Winona LaDuke to Speak
At UW-Eau Claire Forum

 MAILED:  March 22, 2004

EAU CLAIRE — Winona LaDuke, an activist for social and environmental issues who served as the Green Party vice presidential candidate in the 1996 and 2000 elections, will close the 62nd season of The Forum at the University of Wisconsin-Eau Claire on Wednesday, April 7.

Her presentation titled “Environmental Justice from a Native Perspective” will begin at 7:30 p.m. in Zorn Arena. LaDuke’s lecture will be followed by a question-and-answer session and a reception.

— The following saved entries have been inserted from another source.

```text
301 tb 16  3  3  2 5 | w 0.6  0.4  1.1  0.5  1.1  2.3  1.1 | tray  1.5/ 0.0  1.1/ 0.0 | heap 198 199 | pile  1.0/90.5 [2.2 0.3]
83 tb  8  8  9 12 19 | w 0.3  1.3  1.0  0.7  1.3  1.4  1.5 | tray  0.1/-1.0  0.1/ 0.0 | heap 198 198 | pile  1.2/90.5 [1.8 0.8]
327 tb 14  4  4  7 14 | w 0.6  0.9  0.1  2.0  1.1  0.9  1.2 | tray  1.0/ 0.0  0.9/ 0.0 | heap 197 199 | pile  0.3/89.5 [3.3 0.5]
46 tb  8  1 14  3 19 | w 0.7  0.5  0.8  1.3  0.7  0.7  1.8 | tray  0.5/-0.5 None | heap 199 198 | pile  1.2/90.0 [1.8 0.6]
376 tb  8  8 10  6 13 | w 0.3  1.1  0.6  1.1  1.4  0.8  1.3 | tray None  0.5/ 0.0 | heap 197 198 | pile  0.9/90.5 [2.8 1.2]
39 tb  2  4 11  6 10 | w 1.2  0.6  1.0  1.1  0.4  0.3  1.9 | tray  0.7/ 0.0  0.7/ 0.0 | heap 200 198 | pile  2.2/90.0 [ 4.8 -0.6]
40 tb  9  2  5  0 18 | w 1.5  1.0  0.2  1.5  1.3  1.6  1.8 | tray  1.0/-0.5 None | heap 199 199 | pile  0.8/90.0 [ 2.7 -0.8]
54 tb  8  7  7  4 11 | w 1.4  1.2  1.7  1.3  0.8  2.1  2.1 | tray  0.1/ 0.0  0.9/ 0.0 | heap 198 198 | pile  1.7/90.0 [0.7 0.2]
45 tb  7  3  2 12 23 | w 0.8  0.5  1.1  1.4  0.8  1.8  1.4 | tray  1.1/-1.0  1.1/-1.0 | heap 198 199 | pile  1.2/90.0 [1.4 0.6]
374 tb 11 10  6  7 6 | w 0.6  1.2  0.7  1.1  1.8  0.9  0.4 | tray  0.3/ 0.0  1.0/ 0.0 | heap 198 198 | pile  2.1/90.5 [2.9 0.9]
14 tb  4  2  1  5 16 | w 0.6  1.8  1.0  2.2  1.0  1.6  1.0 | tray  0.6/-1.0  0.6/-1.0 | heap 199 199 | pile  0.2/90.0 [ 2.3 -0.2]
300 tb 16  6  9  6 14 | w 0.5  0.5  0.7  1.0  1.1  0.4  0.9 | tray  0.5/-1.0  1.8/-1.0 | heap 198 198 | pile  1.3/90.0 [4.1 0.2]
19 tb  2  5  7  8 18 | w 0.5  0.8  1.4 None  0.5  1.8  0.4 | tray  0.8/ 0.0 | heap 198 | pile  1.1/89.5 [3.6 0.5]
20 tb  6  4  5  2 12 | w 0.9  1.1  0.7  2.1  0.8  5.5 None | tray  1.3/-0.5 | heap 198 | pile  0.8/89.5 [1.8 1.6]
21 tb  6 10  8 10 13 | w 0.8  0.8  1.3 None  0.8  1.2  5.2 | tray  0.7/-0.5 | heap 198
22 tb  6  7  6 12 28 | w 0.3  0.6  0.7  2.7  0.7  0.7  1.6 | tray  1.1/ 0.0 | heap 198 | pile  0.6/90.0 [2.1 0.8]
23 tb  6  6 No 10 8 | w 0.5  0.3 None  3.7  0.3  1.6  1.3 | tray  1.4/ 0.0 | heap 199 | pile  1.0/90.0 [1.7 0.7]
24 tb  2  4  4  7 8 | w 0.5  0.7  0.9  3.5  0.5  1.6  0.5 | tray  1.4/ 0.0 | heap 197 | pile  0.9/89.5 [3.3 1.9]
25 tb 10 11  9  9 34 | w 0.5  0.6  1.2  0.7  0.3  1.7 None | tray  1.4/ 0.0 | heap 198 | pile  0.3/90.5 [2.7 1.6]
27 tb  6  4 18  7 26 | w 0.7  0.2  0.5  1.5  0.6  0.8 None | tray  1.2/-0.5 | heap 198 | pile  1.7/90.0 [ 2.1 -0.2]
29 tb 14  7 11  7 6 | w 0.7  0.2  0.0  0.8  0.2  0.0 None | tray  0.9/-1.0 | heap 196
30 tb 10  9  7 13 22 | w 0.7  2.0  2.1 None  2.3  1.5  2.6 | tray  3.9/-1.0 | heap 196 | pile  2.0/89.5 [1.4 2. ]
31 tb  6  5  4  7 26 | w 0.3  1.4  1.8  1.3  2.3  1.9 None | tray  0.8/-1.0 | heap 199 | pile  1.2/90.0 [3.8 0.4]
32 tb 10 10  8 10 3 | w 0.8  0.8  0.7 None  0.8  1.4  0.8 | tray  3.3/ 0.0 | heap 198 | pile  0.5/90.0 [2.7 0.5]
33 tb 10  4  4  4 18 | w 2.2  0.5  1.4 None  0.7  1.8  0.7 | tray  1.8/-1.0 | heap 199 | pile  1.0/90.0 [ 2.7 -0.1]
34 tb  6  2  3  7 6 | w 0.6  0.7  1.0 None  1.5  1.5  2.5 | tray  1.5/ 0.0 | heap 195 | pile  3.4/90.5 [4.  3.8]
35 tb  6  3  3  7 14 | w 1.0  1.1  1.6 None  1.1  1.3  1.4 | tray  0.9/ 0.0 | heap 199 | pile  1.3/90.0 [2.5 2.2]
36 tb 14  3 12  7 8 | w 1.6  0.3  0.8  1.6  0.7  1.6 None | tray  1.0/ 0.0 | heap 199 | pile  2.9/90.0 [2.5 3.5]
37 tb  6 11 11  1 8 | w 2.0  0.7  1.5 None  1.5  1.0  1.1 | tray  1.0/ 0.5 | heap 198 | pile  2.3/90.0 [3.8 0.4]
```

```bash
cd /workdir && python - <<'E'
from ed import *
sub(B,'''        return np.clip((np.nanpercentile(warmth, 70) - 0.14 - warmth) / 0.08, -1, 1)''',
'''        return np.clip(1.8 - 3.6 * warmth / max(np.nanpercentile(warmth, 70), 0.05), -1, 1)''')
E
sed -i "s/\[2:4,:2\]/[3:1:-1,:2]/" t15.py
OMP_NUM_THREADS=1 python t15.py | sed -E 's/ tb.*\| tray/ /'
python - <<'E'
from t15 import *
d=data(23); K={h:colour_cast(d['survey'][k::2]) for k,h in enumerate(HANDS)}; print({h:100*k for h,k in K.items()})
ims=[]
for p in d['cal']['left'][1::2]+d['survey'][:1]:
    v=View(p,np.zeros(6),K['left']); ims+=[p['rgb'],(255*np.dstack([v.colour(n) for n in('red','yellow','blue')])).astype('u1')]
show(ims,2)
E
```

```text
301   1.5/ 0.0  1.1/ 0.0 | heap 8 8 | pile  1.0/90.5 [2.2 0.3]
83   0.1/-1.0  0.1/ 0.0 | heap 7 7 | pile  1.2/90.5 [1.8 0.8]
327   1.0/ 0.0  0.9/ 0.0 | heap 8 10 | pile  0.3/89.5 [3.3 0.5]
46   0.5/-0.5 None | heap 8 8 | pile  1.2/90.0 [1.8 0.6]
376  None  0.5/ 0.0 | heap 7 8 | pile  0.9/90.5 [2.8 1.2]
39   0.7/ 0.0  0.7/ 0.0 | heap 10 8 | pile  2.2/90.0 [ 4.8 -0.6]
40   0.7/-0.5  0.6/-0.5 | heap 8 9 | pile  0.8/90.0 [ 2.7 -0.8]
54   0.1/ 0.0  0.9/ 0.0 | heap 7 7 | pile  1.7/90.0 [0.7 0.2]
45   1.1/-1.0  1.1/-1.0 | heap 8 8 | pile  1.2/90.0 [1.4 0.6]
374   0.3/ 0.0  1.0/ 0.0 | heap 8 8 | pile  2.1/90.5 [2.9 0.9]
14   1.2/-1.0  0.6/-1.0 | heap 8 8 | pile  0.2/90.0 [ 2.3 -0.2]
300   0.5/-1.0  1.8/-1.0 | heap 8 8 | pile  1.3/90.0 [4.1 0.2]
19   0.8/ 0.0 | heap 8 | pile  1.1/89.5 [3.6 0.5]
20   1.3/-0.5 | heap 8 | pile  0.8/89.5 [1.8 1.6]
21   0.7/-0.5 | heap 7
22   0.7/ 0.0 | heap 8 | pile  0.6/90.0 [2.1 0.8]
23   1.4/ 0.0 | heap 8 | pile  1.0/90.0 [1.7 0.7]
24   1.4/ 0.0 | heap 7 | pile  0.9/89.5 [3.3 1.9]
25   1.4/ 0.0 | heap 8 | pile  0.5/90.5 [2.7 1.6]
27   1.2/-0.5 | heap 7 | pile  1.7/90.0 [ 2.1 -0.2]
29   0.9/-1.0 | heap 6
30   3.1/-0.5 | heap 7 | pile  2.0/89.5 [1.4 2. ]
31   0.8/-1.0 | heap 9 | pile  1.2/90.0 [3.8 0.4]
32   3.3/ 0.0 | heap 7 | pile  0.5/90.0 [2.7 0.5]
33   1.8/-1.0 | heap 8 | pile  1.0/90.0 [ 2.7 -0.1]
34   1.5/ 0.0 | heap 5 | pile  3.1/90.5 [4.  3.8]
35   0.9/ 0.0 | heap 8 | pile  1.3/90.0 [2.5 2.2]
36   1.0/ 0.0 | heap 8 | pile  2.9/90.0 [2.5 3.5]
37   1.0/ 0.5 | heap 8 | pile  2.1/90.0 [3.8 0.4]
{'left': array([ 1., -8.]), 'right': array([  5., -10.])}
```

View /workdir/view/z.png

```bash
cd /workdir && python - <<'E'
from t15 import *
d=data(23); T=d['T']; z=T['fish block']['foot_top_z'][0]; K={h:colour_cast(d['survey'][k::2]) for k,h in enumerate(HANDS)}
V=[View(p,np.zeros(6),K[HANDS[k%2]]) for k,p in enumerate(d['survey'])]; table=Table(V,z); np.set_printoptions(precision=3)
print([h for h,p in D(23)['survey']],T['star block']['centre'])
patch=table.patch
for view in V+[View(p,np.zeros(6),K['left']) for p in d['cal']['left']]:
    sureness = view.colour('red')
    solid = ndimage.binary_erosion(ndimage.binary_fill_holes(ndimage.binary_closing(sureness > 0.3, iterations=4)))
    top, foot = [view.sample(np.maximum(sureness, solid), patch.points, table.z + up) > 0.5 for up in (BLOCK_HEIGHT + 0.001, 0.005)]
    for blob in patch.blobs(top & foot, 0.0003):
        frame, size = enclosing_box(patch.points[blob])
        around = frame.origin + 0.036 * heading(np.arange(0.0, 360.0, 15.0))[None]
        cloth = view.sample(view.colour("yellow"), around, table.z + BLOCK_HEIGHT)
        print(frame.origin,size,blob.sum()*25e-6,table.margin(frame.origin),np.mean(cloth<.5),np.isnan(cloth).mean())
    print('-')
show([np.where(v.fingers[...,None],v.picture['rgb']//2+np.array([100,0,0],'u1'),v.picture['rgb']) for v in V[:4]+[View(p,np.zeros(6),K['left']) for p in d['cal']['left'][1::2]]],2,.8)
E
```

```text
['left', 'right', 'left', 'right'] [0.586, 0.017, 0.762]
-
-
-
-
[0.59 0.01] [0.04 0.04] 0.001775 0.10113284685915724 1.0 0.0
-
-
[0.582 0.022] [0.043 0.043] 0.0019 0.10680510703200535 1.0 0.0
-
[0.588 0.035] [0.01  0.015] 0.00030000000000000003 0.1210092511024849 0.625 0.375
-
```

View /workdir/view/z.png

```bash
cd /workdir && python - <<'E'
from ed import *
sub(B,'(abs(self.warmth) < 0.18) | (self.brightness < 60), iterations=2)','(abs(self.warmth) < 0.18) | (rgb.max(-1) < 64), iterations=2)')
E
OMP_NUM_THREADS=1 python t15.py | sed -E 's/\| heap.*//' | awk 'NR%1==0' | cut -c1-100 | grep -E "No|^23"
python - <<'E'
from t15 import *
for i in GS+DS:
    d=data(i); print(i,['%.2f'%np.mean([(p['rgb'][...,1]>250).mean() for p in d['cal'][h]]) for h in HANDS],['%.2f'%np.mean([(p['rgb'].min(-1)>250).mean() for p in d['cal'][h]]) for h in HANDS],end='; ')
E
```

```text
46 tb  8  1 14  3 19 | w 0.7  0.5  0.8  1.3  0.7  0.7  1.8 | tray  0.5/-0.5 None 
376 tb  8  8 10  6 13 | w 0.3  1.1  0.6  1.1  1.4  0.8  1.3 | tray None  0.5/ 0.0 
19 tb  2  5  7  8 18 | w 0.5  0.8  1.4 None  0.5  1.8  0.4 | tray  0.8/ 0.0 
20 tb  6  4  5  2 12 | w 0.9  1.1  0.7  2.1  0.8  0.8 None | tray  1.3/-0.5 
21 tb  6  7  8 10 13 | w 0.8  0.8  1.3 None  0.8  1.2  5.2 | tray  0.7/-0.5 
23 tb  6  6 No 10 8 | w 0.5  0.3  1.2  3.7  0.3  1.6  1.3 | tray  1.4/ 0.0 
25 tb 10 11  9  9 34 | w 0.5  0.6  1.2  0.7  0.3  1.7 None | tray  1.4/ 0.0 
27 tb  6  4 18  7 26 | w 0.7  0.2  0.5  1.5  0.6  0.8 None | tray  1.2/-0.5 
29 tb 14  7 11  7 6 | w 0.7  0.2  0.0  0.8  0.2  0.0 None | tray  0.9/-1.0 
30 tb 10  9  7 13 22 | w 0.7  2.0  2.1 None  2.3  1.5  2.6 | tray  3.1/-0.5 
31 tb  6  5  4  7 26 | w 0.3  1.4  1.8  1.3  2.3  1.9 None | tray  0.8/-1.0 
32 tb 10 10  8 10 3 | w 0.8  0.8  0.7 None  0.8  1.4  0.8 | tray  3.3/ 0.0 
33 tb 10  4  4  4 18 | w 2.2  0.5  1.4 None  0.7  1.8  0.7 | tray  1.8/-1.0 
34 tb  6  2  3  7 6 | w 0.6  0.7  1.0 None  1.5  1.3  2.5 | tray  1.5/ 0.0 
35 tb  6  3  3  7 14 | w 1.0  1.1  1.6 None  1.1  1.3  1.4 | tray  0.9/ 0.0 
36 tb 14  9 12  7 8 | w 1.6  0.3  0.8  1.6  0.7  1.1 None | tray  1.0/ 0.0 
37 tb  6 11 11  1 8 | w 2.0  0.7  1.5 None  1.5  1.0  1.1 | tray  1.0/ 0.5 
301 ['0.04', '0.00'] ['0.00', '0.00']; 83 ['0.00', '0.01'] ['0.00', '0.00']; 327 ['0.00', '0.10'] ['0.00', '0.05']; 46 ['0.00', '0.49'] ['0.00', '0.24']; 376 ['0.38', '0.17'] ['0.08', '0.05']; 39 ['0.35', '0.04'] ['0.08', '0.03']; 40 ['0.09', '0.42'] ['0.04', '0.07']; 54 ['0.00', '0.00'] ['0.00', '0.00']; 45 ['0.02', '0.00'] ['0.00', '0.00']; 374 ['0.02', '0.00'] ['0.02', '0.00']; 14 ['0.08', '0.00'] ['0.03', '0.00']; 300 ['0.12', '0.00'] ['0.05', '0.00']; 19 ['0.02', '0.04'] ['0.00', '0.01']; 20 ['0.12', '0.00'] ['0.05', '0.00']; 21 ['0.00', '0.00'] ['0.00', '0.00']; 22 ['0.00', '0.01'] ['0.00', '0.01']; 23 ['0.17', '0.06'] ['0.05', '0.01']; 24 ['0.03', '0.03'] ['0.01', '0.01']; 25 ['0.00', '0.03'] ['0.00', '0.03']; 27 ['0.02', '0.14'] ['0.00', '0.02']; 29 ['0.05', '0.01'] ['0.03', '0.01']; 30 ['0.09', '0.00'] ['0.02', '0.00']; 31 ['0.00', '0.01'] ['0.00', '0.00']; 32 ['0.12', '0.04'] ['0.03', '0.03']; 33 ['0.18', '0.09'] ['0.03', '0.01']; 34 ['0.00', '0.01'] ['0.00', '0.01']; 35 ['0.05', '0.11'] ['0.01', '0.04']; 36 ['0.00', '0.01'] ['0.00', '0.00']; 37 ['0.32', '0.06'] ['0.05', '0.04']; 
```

An Ojibwe who lives on the White Earth reservation in Minnesota, LaDuke is program director of Honor the Earth, a national Native American environmental justice program. She is founding director of the White Earth Land Recovery Project, a reservation-based land acquisition, environmental advocacy and cultural organization, a former board member of Greenpeace USA and co-chair of the Indigenous Women’s Network.

Born in Los Angeles, LaDuke is a graduate of Harvard and Antioch Universities. In 1995 Time magazine named her as one of America’s 50 most promising leaders under 40 years of age. She was awarded the Thomas Merton Award in 1996, the Ann Bancroft Award for Women’s Leadership Fellowship and the Reebok Human Rights Award, with which she began the White Earth Land Recovery Project.

“The U.S. is the wealthiest and most dominant country in the world, and we can’t keep the lights on in New York City nor can we provide continuous power in a ‘liberated’ Baghdad,’ LaDuke wrote in a recent column for Indian Country Today. “Centralized power production based on fossil fuel and nuclear resources has served to centralize political power, to disconnect communities from responsibility and control over energy, and to create a vast wasteful system. We need to recover democracy. And one key element is democratizing power production.

“We are undeniably addicted whether to an economy based on burning of fossil fuels and wasteful production systems, or to oil,” LaDuke wrote. “We have allowed our addictions to overtake our common sense and a good portion of our decency. We live in a country with the largest disparity of wealth between rich and poor of any industrialized country in the world.”

LaDuke is the author of “All Our Relations: Native Struggles for Land and Life” (1999), a non-fiction work on Native environmentalism. “The Winona LaDuke Reader: A Collection of Essential Writings” was published in 2002.

Admission is $7 for the public; $5 for those age 62 and over and UW System or Chippewa Valley Technical College faculty/staff; or $3 for those age 17 and under and UW System or CVTC students. Tickets are available at the University Service Center in Davies Center and will be sold at the door.

Patrons also may charge their tickets to MasterCard or Visa when they order by phone. Call the University Service Center, (715) 836-3727 — or, outside the immediate Eau Claire area, call toll-free (800) 949-UWEC. A $3 handling fee will be added to all telephone charge orders.
The Forum is funded by the students of the University of Wisconsin-Eau Claire and administered by the Activities and Programs office of University Centers and Programs.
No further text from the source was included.